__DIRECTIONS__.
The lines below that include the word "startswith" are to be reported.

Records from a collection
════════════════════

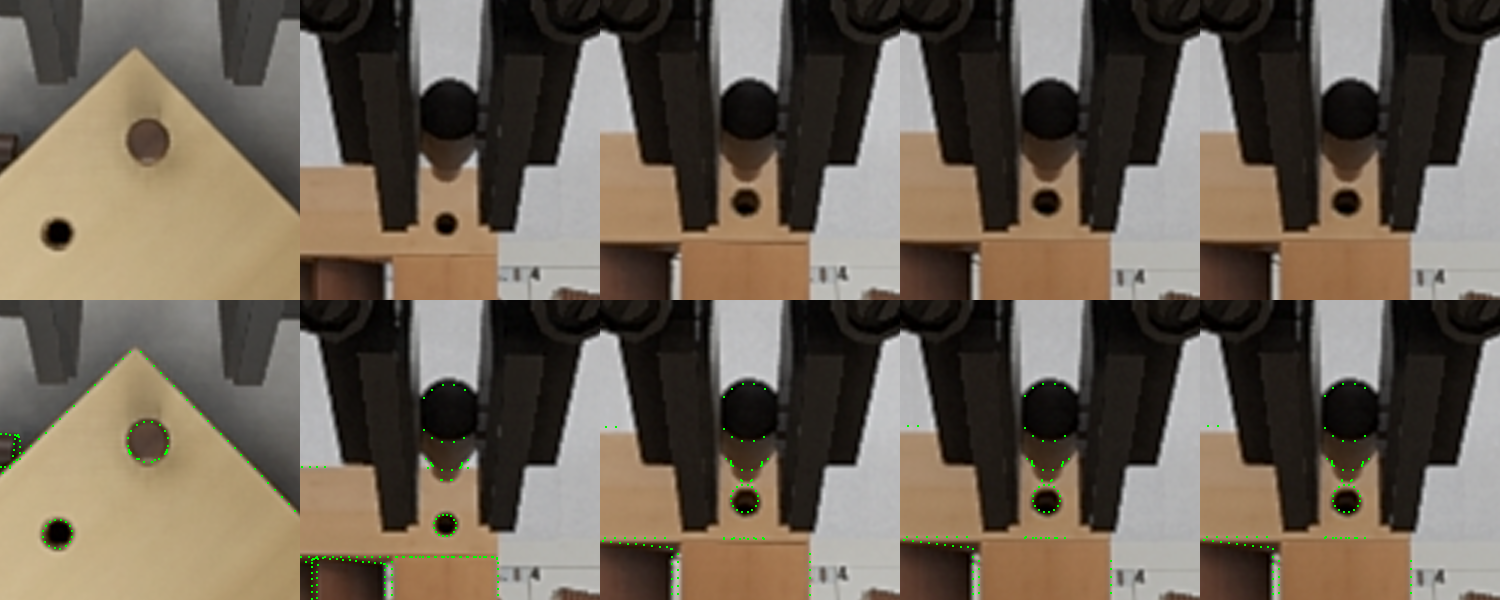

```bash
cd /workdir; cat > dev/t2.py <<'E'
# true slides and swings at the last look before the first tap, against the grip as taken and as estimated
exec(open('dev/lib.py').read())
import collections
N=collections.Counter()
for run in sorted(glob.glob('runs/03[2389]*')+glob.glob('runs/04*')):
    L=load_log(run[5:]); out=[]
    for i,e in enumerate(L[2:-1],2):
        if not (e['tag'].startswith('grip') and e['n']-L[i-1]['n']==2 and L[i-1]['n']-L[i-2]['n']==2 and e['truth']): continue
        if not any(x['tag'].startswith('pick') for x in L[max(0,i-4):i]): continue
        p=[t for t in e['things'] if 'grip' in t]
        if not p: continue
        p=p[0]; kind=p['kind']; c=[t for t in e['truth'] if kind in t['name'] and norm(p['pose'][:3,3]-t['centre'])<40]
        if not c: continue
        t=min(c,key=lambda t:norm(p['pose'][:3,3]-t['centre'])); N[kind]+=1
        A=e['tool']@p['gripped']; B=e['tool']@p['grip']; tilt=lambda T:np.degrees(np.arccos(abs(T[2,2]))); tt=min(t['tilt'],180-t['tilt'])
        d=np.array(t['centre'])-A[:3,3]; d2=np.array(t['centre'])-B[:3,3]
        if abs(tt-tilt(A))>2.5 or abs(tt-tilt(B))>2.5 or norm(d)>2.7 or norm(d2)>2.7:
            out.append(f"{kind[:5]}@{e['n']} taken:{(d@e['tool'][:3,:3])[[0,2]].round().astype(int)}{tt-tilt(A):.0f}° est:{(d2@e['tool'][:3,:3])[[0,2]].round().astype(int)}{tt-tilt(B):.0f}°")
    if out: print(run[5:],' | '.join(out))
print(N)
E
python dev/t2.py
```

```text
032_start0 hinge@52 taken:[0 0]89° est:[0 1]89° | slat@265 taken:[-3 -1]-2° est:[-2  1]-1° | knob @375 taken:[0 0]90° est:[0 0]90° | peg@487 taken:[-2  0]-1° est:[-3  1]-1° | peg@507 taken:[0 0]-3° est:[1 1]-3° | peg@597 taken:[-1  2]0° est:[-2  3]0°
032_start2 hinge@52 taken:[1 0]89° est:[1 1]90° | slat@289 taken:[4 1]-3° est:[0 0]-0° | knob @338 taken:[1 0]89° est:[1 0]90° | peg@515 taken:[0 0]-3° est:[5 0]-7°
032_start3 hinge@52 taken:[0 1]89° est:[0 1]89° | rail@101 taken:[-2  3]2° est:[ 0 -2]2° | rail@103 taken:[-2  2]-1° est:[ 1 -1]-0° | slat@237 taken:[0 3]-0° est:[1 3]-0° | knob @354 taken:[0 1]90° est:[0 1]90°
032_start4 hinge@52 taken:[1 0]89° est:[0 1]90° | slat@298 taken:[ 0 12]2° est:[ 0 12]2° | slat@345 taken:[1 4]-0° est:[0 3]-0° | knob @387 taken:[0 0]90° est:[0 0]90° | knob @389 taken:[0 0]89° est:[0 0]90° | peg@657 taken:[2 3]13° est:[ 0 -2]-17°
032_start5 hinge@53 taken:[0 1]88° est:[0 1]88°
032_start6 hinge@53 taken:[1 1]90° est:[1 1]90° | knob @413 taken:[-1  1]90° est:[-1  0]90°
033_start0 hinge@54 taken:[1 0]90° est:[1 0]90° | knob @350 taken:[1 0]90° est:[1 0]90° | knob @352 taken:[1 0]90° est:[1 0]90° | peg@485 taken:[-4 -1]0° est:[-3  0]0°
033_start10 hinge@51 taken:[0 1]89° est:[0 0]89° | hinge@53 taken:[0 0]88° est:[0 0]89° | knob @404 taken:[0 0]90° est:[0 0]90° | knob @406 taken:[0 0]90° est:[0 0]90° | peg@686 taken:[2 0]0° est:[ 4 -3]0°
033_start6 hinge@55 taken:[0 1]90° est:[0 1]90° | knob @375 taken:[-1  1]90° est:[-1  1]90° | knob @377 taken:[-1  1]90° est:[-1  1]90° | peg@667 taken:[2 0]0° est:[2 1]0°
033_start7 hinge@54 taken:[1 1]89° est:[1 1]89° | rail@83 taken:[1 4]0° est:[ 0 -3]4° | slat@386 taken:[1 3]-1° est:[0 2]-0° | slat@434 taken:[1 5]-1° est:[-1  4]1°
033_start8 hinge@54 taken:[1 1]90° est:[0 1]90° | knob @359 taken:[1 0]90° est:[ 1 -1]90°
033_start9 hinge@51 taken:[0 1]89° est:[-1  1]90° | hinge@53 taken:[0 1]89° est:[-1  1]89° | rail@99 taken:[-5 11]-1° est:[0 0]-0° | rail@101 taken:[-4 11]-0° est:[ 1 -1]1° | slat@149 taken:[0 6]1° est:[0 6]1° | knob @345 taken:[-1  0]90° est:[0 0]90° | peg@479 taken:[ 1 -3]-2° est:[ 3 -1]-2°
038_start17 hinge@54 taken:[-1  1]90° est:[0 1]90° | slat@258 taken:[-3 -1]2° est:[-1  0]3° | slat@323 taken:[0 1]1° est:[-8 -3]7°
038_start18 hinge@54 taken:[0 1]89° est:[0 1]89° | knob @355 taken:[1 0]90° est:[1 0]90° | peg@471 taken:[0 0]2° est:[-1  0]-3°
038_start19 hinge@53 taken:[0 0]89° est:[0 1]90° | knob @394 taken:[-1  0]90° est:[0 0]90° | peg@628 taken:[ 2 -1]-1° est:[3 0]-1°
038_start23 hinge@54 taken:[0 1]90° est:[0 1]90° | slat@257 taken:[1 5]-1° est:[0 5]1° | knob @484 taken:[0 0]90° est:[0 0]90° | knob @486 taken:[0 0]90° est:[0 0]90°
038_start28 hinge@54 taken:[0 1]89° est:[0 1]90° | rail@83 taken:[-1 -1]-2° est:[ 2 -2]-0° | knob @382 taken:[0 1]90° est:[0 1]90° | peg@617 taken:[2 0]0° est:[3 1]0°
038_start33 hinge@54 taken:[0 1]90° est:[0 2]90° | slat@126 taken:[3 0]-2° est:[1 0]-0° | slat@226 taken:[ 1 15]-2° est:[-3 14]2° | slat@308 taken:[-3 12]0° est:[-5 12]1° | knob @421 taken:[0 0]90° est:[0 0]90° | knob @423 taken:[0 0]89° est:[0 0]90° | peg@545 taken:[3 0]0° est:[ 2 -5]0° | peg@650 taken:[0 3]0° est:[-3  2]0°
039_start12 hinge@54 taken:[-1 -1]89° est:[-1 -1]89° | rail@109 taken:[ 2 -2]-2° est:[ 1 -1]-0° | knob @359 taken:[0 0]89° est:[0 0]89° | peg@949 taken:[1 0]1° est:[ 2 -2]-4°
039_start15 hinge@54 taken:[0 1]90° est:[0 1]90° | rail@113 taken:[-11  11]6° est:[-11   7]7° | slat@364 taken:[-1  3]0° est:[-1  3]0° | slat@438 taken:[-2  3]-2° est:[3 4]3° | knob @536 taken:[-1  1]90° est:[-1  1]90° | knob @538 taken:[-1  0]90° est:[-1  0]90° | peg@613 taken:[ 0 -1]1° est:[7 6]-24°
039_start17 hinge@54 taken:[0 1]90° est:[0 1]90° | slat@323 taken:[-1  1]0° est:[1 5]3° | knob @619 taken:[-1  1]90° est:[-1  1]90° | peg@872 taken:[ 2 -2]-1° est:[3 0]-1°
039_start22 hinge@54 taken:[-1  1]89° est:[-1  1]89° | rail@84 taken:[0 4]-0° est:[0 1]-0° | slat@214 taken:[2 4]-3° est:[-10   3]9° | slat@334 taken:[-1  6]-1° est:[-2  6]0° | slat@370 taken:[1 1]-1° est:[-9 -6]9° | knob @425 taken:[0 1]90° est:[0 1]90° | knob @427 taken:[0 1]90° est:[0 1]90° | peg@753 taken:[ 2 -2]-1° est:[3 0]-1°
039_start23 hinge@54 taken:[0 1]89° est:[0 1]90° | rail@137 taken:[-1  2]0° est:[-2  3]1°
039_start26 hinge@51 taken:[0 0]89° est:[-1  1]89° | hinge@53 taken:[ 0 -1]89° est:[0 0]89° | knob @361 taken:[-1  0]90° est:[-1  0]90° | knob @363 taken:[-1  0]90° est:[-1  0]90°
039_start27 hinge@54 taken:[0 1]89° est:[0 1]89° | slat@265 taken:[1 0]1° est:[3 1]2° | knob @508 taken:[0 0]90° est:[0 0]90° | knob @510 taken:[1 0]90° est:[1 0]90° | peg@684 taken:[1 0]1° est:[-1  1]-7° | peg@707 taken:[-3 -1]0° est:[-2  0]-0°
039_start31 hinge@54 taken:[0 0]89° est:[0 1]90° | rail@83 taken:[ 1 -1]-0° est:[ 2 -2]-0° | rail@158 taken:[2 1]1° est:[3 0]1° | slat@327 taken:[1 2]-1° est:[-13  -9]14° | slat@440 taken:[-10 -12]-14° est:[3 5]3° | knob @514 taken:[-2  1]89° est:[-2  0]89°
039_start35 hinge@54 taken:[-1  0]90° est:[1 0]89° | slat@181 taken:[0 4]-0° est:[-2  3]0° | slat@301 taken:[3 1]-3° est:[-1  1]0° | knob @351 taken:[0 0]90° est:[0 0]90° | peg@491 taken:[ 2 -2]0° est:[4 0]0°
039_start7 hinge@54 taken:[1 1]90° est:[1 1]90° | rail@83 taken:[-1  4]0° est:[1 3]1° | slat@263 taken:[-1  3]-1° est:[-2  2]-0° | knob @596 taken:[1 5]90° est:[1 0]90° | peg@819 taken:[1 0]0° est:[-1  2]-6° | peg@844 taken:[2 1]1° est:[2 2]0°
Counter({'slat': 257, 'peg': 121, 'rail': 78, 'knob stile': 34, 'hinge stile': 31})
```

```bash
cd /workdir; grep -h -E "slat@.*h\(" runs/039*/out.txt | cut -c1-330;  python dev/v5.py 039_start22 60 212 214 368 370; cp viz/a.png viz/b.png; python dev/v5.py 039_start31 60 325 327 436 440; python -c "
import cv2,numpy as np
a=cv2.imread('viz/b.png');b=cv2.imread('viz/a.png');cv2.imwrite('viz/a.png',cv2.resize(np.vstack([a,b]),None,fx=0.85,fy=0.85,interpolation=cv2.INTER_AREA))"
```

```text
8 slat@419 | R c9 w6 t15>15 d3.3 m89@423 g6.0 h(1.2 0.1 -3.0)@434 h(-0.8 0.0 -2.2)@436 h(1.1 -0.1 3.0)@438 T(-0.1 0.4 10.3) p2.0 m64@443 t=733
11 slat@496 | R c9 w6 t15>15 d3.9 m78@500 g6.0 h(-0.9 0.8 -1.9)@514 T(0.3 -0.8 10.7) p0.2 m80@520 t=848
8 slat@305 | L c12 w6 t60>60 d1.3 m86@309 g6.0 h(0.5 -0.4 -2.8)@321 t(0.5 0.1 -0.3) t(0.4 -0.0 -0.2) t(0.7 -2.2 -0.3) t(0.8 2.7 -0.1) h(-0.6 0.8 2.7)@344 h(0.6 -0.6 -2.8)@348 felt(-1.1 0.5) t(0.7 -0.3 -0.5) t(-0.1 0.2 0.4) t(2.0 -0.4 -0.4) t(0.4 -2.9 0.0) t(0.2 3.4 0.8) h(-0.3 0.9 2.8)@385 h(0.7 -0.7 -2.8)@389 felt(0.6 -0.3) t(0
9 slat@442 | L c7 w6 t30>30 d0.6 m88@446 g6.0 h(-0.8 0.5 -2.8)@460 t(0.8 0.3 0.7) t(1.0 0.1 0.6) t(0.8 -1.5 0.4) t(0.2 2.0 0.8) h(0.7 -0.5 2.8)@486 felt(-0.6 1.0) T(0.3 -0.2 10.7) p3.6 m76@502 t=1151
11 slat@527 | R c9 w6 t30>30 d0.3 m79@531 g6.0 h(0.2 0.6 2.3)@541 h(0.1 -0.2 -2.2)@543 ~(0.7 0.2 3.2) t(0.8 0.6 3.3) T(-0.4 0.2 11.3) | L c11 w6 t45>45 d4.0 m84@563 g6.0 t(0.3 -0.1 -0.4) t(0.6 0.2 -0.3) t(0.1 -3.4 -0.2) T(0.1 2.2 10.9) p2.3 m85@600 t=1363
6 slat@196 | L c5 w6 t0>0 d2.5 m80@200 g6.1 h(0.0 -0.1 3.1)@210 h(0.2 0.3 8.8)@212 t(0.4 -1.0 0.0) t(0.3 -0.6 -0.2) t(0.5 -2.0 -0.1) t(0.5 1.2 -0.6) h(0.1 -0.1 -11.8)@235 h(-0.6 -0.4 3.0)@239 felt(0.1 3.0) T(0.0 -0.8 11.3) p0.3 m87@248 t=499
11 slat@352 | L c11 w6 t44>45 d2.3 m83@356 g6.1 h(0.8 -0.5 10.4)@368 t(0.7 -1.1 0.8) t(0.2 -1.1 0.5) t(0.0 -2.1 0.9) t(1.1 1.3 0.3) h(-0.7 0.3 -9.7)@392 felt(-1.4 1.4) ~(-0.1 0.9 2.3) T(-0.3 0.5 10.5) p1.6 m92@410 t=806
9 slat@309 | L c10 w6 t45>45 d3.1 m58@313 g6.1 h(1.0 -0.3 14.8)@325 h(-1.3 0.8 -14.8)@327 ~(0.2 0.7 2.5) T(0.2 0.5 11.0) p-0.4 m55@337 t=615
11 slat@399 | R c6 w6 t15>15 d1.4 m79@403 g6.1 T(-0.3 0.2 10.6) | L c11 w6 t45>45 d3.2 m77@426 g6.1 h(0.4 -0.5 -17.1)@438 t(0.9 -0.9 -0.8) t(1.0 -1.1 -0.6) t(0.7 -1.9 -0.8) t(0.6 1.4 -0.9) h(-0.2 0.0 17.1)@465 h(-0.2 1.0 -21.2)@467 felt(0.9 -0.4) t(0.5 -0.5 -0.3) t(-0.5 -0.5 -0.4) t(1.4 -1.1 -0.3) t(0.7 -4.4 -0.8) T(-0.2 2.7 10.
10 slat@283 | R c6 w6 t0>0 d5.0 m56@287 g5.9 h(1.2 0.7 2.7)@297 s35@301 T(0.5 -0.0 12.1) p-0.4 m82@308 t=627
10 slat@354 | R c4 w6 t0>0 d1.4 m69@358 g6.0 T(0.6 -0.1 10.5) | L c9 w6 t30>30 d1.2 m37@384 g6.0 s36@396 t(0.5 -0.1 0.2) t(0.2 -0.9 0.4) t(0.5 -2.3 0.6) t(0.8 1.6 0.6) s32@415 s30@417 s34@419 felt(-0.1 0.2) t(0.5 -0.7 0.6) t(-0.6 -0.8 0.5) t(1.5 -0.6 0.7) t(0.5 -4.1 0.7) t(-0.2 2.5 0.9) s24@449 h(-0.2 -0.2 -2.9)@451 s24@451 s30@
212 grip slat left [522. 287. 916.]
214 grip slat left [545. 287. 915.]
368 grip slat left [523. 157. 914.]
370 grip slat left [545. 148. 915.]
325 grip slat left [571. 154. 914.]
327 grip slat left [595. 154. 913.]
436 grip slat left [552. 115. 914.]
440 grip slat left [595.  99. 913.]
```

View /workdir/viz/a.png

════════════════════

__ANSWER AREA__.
        if not (e['tag'].startswith('grip') and e['n']-L[i-1]['n']==2 and L[i-1]['n']-L[i-2]['n']==2 and e['truth']): continue
        if not any(x['tag'].startswith('pick') for x in L[max(0,i-4):i]): continue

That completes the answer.